Looking at the video of a deep fake’d Emma Watson above, you can see how realistic the technology is.
Seriously, I went to the critically-acclaimed ABBA holographic concert in London recently and the lifelike movements in that clip are strikingly similar in quality.
But it’s hard to miss the suggestive nature of the video, which perfectly illustrates the dark intentions of users – and perhaps the programmers themselves. Making things more problematic is that this clip is used as advertising.
Retweeting the screen recording of the ad, one Twitter user said: ‘This is just a new way to sexually harass women. It’s taking away your bodily autonomy and forcing you into non-consensual sexual material, which can then be used to humiliate and discriminate against you. Not to mention the psychological effects.’
Encouraging the use of deepfake AI for this purpose is obviously sinister. However, it shouldn’t be surprising, as the most famous uses of deep fake technology so far have either been pornographic or tied to politics.
In 2019 – just two years after the technology was created – it was reported that at least 96 percent of all deepfake videos found online were pornographic, according to research conducted by Deeptrace.
Fuelling the creation of these videos are numerous websites that exclusively host deepfake pornography. Many falsified clips uploaded to these platforms have been created by vengeful exes or people looking to tarnish the image of their enemies.

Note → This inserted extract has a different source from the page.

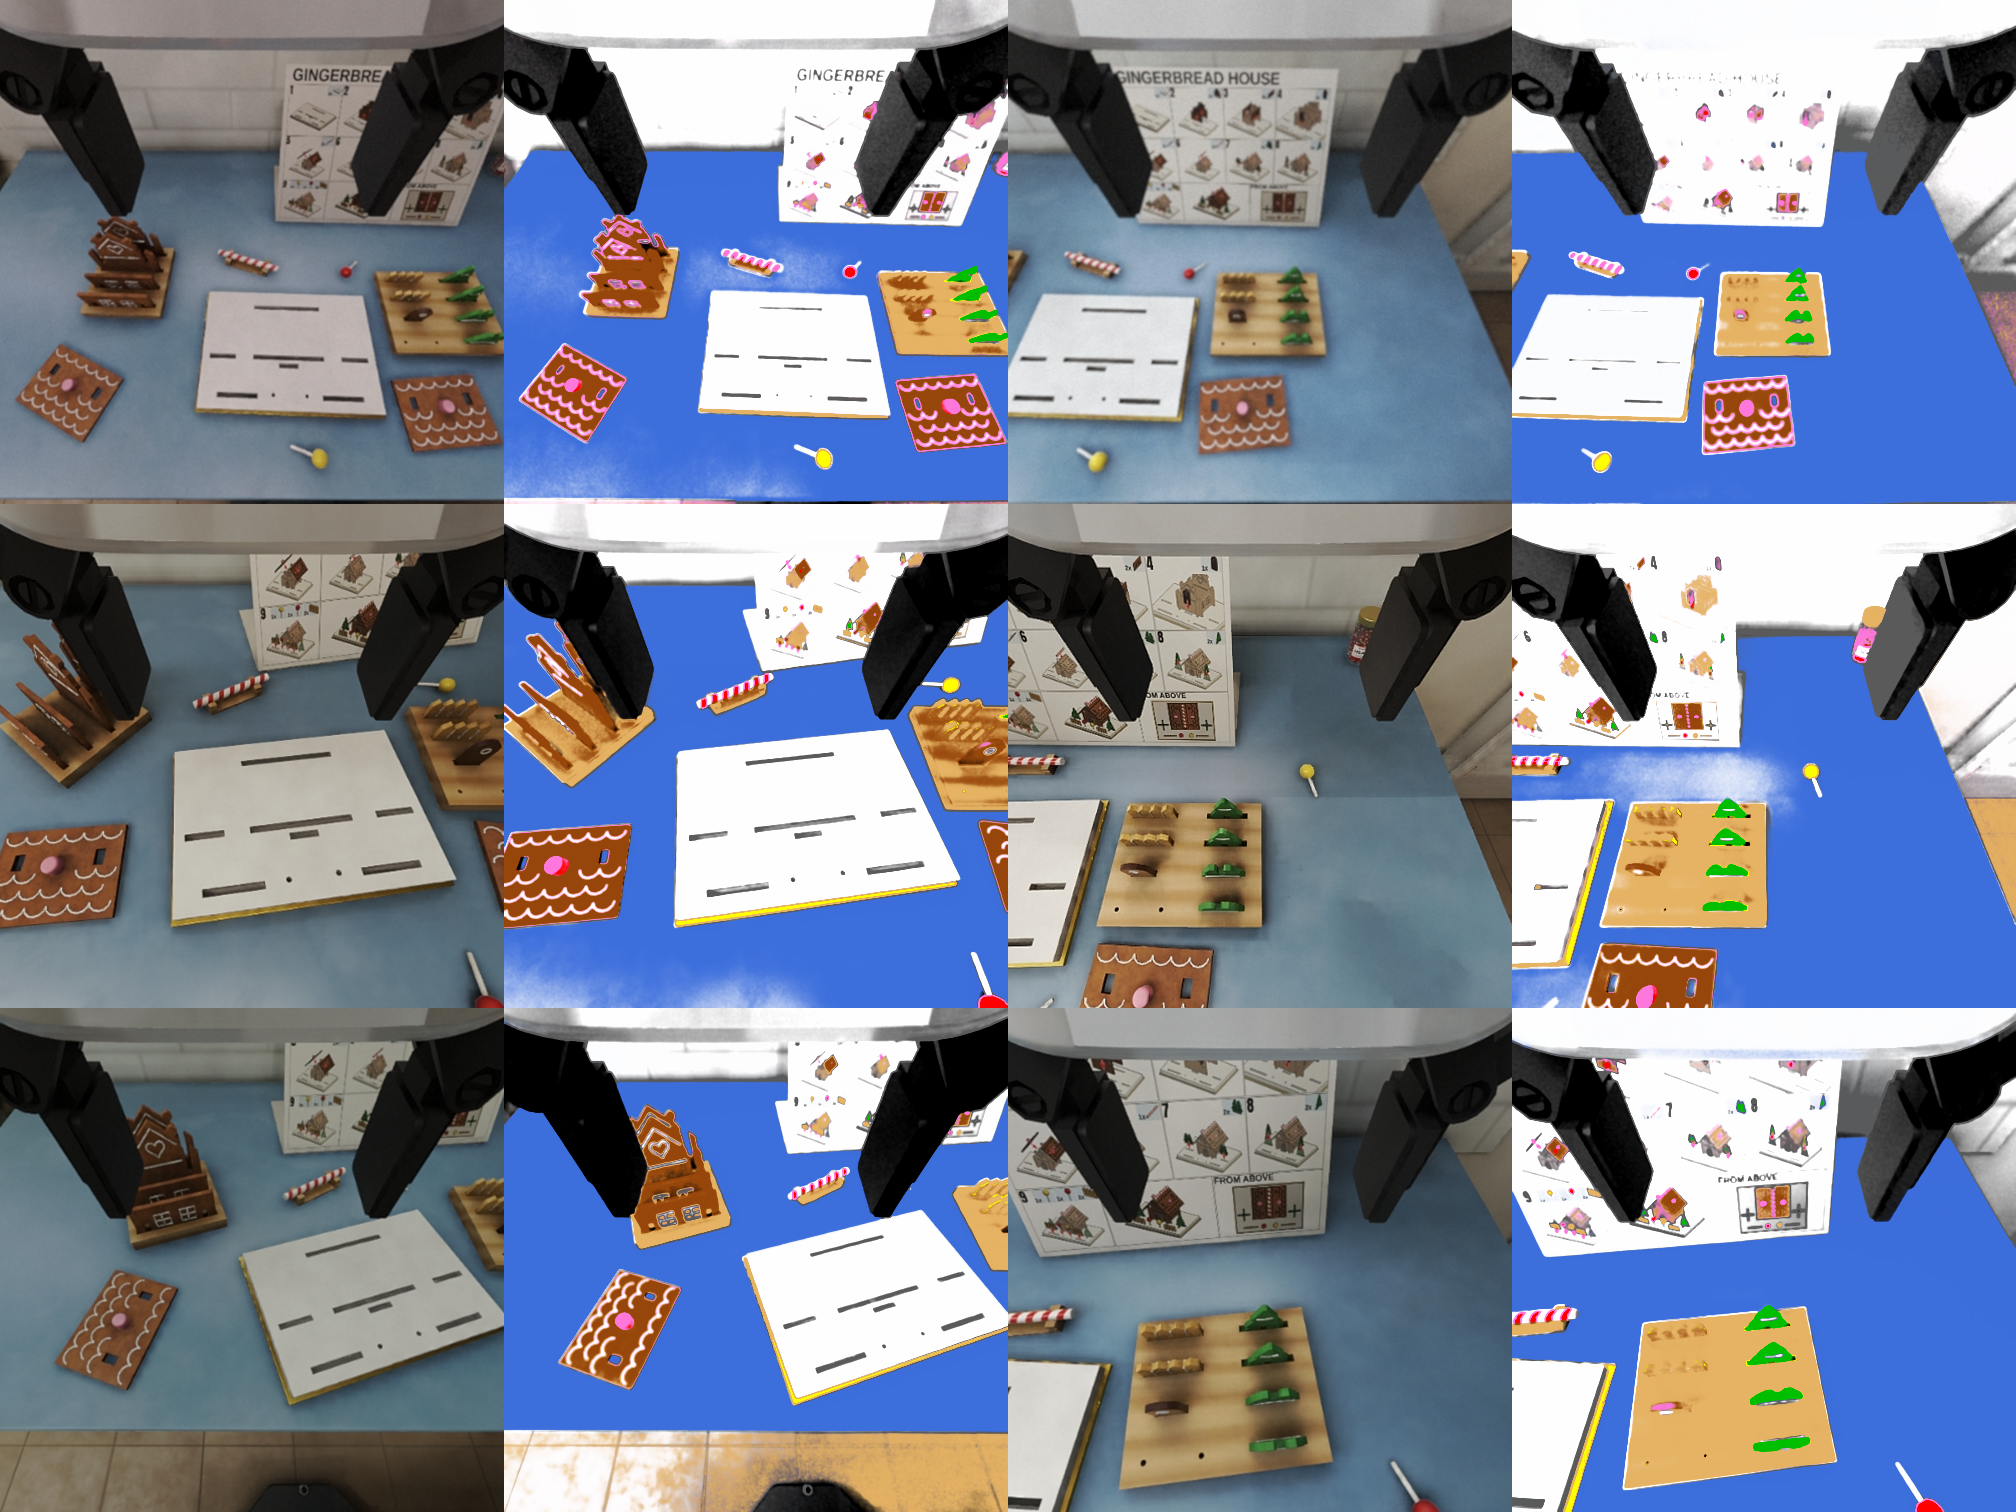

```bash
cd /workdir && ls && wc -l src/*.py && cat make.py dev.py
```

As a result, governments around the world have started to build stronger legal frameworks that limit the ways deepfake technology can be used. Admittedly, these had to be informed by existing cases, which is why tech experts warned we were unprepared for its dangers.
Back in November 2022, the UK government made deepfake pornography a jailable criminal offence. However, courts can only prosecute individuals in the event that they circulate these images or videos online.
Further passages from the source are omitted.